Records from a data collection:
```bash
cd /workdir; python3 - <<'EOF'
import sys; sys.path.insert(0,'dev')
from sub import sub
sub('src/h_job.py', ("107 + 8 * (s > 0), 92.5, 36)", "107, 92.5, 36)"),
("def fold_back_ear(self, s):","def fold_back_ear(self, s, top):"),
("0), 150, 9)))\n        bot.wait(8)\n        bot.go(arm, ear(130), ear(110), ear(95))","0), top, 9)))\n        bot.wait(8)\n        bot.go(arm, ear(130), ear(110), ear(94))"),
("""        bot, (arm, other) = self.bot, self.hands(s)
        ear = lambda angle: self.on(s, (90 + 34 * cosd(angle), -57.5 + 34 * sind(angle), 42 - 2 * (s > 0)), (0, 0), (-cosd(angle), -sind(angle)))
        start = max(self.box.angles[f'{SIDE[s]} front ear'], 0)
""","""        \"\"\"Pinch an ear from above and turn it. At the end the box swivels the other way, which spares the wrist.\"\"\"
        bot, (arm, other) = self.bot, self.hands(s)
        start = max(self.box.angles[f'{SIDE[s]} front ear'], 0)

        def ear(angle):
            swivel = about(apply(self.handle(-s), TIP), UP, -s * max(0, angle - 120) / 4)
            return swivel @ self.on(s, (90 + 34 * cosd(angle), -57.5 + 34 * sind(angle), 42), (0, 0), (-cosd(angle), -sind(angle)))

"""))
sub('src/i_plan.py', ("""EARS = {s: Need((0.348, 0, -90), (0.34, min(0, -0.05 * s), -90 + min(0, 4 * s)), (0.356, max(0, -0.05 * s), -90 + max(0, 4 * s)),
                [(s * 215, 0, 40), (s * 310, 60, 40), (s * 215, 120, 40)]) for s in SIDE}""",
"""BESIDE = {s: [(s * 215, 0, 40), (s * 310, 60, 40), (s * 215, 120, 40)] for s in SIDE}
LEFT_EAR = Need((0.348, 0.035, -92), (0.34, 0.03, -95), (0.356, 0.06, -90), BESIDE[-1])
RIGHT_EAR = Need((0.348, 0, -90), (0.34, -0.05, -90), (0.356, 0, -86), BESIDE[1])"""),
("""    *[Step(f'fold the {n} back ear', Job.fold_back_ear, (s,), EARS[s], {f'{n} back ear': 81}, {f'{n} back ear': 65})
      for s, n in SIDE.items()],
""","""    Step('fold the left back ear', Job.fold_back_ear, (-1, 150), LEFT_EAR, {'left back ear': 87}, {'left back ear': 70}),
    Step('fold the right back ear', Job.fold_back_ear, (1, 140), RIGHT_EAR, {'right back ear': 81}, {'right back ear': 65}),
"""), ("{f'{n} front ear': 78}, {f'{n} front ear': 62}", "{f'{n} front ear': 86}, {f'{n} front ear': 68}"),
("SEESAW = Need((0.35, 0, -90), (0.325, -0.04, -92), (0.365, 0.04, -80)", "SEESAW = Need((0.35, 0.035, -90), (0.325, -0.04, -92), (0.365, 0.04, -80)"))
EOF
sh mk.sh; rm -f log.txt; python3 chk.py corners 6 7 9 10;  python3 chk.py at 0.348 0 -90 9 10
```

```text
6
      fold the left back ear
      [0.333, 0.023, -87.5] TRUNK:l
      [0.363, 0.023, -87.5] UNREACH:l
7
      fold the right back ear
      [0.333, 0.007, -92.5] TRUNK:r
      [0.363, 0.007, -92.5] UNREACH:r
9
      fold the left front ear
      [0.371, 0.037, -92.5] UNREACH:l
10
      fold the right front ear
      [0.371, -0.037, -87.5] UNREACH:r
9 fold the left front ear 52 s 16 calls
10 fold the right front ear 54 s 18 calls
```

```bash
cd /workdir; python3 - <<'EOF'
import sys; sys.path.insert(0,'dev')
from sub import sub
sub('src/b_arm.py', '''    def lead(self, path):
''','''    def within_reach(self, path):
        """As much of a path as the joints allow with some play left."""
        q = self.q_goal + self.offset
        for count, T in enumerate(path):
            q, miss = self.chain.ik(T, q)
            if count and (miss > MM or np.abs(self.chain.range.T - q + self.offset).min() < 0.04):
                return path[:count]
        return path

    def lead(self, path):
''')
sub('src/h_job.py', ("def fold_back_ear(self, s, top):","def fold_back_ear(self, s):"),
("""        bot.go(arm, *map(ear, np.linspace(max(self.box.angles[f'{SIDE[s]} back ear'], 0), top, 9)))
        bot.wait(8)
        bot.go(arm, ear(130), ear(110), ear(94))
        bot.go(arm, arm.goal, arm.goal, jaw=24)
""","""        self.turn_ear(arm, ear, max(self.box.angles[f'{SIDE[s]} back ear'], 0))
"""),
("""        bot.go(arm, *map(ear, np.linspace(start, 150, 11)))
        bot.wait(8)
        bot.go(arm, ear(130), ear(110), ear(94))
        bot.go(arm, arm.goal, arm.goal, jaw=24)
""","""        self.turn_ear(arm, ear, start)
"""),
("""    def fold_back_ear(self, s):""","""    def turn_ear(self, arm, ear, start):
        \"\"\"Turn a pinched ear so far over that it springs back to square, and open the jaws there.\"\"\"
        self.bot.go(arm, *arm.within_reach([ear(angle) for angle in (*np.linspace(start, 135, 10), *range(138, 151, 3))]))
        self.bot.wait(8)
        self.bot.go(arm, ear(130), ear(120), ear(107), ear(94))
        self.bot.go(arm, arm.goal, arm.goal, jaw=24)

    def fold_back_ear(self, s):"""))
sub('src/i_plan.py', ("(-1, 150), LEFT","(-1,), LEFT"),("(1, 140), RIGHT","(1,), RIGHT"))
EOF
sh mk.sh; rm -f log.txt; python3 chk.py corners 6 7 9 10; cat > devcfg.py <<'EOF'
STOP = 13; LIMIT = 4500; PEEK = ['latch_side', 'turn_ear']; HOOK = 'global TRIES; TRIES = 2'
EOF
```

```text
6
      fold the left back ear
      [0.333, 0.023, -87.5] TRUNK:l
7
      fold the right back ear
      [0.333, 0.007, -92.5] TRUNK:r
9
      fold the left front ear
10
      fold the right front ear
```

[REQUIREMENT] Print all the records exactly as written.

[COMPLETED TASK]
```bash
cd /workdir; python3 - <<'EOF'
import sys; sys.path.insert(0,'dev')
from sub import sub
sub('src/h_job.py', ("107 + 8 * (s > 0), 92.5, 36)", "107, 92.5, 36)"),
("def fold_back_ear(self, s):","def fold_back_ear(self, s, top):"),
("0), 150, 9)))\n        bot.wait(8)\n        bot.go(arm, ear(130), ear(110), ear(95))","0), top, 9)))\n        bot.wait(8)\n        bot.go(arm, ear(130), ear(110), ear(94))"),
("""        bot, (arm, other) = self.bot, self.hands(s)
        ear = lambda angle: self.on(s, (90 + 34 * cosd(angle), -57.5 + 34 * sind(angle), 42 - 2 * (s > 0)), (0, 0), (-cosd(angle), -sind(angle)))
        start = max(self.box.angles[f'{SIDE[s]} front ear'], 0)
""","""        \"\"\"Pinch an ear from above and turn it. At the end the box swivels the other way, which spares the wrist.\"\"\"
        bot, (arm, other) = self.bot, self.hands(s)
        start = max(self.box.angles[f'{SIDE[s]} front ear'], 0)

        def ear(angle):
            swivel = about(apply(self.handle(-s), TIP), UP, -s * max(0, angle - 120) / 4)
            return swivel @ self.on(s, (90 + 34 * cosd(angle), -57.5 + 34 * sind(angle), 42), (0, 0), (-cosd(angle), -sind(angle)))

"""))
sub('src/i_plan.py', ("""EARS = {s: Need((0.348, 0, -90), (0.34, min(0, -0.05 * s), -90 + min(0, 4 * s)), (0.356, max(0, -0.05 * s), -90 + max(0, 4 * s)),
                [(s * 215, 0, 40), (s * 310, 60, 40), (s * 215, 120, 40)]) for s in SIDE}""",
"""BESIDE = {s: [(s * 215, 0, 40), (s * 310, 60, 40), (s * 215, 120, 40)] for s in SIDE}
LEFT_EAR = Need((0.348, 0.035, -92), (0.34, 0.03, -95), (0.356, 0.06, -90), BESIDE[-1])
RIGHT_EAR = Need((0.348, 0, -90), (0.34, -0.05, -90), (0.356, 0, -86), BESIDE[1])"""),
("""    *[Step(f'fold the {n} back ear', Job.fold_back_ear, (s,), EARS[s], {f'{n} back ear': 81}, {f'{n} back ear': 65})
      for s, n in SIDE.items()],
""","""    Step('fold the left back ear', Job.fold_back_ear, (-1, 150), LEFT_EAR, {'left back ear': 87}, {'left back ear': 70}),
    Step('fold the right back ear', Job.fold_back_ear, (1, 140), RIGHT_EAR, {'right back ear': 81}, {'right back ear': 65}),
"""), ("{f'{n} front ear': 78}, {f'{n} front ear': 62}", "{f'{n} front ear': 86}, {f'{n} front ear': 68}"),
("SEESAW = Need((0.35, 0, -90), (0.325, -0.04, -92), (0.365, 0.04, -80)", "SEESAW = Need((0.35, 0.035, -90), (0.325, -0.04, -92), (0.365, 0.04, -80)"))
EOF
sh mk.sh; rm -f log.txt; python3 chk.py corners 6 7 9 10;  python3 chk.py at 0.348 0 -90 9 10
```

```text
6
      fold the left back ear
      [0.333, 0.023, -87.5] TRUNK:l
      [0.363, 0.023, -87.5] UNREACH:l
7
      fold the right back ear
      [0.333, 0.007, -92.5] TRUNK:r
      [0.363, 0.007, -92.5] UNREACH:r
9
      fold the left front ear
      [0.371, 0.037, -92.5] UNREACH:l
10
      fold the right front ear
      [0.371, -0.037, -87.5] UNREACH:r
9 fold the left front ear 52 s 16 calls
10 fold the right front ear 54 s 18 calls
```

```bash
cd /workdir; python3 - <<'EOF'
import sys; sys.path.insert(0,'dev')
from sub import sub
sub('src/b_arm.py', '''    def lead(self, path):
''','''    def within_reach(self, path):
        """As much of a path as the joints allow with some play left."""
        q = self.q_goal + self.offset
        for count, T in enumerate(path):
            q, miss = self.chain.ik(T, q)
            if count and (miss > MM or np.abs(self.chain.range.T - q + self.offset).min() < 0.04):
                return path[:count]
        return path

    def lead(self, path):
''')
sub('src/h_job.py', ("def fold_back_ear(self, s, top):","def fold_back_ear(self, s):"),
("""        bot.go(arm, *map(ear, np.linspace(max(self.box.angles[f'{SIDE[s]} back ear'], 0), top, 9)))
        bot.wait(8)
        bot.go(arm, ear(130), ear(110), ear(94))
        bot.go(arm, arm.goal, arm.goal, jaw=24)
""","""        self.turn_ear(arm, ear, max(self.box.angles[f'{SIDE[s]} back ear'], 0))
"""),
("""        bot.go(arm, *map(ear, np.linspace(start, 150, 11)))
        bot.wait(8)
        bot.go(arm, ear(130), ear(110), ear(94))
        bot.go(arm, arm.goal, arm.goal, jaw=24)
""","""        self.turn_ear(arm, ear, start)
"""),
("""    def fold_back_ear(self, s):""","""    def turn_ear(self, arm, ear, start):
        \"\"\"Turn a pinched ear so far over that it springs back to square, and open the jaws there.\"\"\"
        self.bot.go(arm, *arm.within_reach([ear(angle) for angle in (*np.linspace(start, 135, 10), *range(138, 151, 3))]))
        self.bot.wait(8)
        self.bot.go(arm, ear(130), ear(120), ear(107), ear(94))
        self.bot.go(arm, arm.goal, arm.goal, jaw=24)

    def fold_back_ear(self, s):"""))
sub('src/i_plan.py', ("(-1, 150), LEFT","(-1,), LEFT"),("(1, 140), RIGHT","(1,), RIGHT"))
EOF
sh mk.sh; rm -f log.txt; python3 chk.py corners 6 7 9 10; cat > devcfg.py <<'EOF'
STOP = 13; LIMIT = 4500; PEEK = ['latch_side', 'turn_ear']; HOOK = 'global TRIES; TRIES = 2'
EOF
```

```text
6
      fold the left back ear
      [0.333, 0.023, -87.5] TRUNK:l
7
      fold the right back ear
      [0.333, 0.007, -92.5] TRUNK:r
9
      fold the left front ear
10
      fold the right front ear
```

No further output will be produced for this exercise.